Turkey has refused to recognize the slaughter during which hundreds of
thousands of Armenians were made homeless. Some 22 nations recognize
the mass killings as genocide. The United States, a close ally of
Turkey, does not. More than half the Armenian population at the time,
most of them Christian, died in the forced evacuation. In 2013, Francis
canonized 800 martyrs who refused to convert to Islam and were killed
by Ottoman Turks in the 15th century. They are known as the “martyrs
of Otranto.”

“The Turkish government suggest that the Armenians were revolting
and uprising against the Ottoman government,” Gabrielyan said. “The
intent of the Ottoman leadership to eliminate another people is
the most horrific act humans can do, and if not acknowledged, it
can only lead to similar acts in the future – and there have already
been many examples, starting with the Jewish Holocaust, and many more
there after.”

Scholars have pointed to Hitler’s remark,”Who still talks nowadays of
the extermination of the Armenians?,” reportedly made to his generals
prior to to the 1939 invasion of Poland, as his awareness that little
was done by nations to stop the slaughter of the Armenians.

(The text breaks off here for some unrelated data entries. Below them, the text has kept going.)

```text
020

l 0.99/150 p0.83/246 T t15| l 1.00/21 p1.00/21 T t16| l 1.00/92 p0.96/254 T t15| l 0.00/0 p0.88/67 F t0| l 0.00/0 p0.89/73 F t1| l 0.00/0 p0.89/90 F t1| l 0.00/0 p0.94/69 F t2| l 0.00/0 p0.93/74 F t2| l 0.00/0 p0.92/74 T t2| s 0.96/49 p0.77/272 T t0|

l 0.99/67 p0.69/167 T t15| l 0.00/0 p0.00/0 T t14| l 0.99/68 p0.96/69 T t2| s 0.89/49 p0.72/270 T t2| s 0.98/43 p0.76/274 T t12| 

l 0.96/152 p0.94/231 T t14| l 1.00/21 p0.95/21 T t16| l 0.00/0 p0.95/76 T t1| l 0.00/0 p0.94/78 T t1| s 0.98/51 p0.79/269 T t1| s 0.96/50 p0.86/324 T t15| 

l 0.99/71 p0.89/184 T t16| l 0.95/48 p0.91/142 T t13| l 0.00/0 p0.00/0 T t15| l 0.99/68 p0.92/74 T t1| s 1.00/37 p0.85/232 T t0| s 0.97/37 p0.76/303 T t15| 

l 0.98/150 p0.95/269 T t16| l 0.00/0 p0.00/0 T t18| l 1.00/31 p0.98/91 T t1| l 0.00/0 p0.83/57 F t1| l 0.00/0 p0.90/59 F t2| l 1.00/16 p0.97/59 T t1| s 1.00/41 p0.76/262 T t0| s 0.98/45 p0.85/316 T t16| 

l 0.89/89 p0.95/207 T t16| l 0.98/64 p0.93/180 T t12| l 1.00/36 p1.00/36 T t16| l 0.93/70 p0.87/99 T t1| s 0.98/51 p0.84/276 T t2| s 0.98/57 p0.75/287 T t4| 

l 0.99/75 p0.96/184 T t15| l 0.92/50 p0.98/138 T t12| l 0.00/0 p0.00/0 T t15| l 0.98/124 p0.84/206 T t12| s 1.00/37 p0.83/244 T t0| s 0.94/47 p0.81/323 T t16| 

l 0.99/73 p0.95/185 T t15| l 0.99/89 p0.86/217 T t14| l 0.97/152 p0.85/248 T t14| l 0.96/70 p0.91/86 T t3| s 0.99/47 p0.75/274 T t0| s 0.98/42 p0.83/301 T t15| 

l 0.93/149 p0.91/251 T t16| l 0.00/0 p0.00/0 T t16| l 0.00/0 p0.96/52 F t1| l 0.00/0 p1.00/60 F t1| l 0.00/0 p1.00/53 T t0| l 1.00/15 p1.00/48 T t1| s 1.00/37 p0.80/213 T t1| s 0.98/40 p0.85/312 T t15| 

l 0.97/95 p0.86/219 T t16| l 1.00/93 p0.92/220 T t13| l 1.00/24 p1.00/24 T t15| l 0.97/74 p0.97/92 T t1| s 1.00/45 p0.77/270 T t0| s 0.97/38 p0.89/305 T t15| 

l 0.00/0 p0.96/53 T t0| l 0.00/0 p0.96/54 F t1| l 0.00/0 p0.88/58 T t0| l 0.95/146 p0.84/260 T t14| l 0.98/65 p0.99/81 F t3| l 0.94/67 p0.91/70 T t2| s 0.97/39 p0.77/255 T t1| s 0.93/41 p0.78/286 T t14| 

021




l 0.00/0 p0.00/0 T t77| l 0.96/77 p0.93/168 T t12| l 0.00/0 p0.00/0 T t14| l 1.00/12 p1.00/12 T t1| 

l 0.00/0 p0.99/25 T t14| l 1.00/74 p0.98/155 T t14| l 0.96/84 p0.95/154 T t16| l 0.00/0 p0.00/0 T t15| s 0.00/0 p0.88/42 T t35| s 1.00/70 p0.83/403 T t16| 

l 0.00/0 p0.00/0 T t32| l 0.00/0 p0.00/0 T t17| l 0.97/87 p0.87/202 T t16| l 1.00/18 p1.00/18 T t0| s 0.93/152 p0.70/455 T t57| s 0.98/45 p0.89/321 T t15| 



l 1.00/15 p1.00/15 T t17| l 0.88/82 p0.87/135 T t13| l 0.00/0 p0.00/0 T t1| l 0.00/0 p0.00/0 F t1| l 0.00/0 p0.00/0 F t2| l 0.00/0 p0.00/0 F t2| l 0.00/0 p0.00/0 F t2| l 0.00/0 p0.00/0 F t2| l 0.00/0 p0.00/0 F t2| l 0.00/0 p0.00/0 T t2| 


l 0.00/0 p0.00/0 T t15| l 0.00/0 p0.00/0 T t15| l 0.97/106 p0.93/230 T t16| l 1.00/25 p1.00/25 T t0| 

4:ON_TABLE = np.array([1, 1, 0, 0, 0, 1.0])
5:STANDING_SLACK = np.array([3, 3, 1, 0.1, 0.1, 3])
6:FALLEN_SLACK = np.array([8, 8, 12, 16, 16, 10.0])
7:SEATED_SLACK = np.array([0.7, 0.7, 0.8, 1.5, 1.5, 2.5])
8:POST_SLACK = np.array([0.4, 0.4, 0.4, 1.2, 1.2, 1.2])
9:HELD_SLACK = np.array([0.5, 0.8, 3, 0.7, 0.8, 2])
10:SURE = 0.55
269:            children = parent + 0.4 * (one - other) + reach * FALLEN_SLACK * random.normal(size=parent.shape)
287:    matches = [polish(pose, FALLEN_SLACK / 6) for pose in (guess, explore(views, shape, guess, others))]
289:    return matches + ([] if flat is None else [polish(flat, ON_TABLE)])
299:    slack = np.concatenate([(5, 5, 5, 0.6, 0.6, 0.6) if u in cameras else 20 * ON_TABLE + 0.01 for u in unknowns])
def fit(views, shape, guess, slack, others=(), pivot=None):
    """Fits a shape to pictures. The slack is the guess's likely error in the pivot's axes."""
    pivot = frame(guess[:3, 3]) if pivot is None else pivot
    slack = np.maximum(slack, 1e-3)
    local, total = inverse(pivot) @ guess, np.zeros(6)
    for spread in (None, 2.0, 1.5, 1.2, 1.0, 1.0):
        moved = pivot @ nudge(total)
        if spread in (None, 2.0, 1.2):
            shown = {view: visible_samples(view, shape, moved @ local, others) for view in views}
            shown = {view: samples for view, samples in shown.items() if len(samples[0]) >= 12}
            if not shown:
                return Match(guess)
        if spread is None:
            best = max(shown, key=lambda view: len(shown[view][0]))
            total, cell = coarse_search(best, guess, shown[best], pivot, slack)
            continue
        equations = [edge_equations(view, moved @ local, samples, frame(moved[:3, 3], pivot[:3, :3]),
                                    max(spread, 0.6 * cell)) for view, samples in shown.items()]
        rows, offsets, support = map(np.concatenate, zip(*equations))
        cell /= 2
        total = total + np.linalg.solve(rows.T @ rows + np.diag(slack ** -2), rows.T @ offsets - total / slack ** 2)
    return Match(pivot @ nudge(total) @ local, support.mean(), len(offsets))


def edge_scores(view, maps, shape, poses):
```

Gabrielyan added, “Human rights violations can be stopped if nations
world-wide put aside political alliances and support human rights.”

The Armenian people were most gratified with the remarks of Pope
Francis. – Father Gabrielyan

“Recognition will bring closure to the wounds of millions of families,
whose loved ones from one or two generations back perished in horrific
ways during forced marches and in the Syrian desert of Der Zor,”
Gabrielyan said.

The April 23 canonizations are to take place during a liturgy
at Echmiadzin Cathedral at Vagharshapat in Armenia, and bells are
scheduled to ring at Armenian churches around the world. Springfield
churches are planning to ring their bells around 7:15 p.m.

On April 24 at 5:30 p.m. St. Mark and St. Gregory Armenian churches
jointly will conduct a special mass at St. Gregory Church, 135 Goodwin
St., Indian Orchard.

On May 3 at 1 p.m. the two will hold an ecumenical service at St.

Mark, in recognition of the canonization and the memory of the newly
sainted.

Following the service, Herand Markarian, author of the anthology,
“The Martyred: Armenian Writers 1915-1922,” will give a presentation.

On April 26, there will also be a bus from Springfield to St. Vartan
Cathedral in New YorkCity for a Divine Liturgy, and a Centennial
Commemoration of the Genocide at Times Square. For further information,
contact Gabrielyan at (914) 888-4836 or email at [email protected].

Members of St. Mark’s will be present for the broadcast of “The
Armenian Genocide” on WGBY/Public Television for Western New England
on April 18 at 7:30 p.m.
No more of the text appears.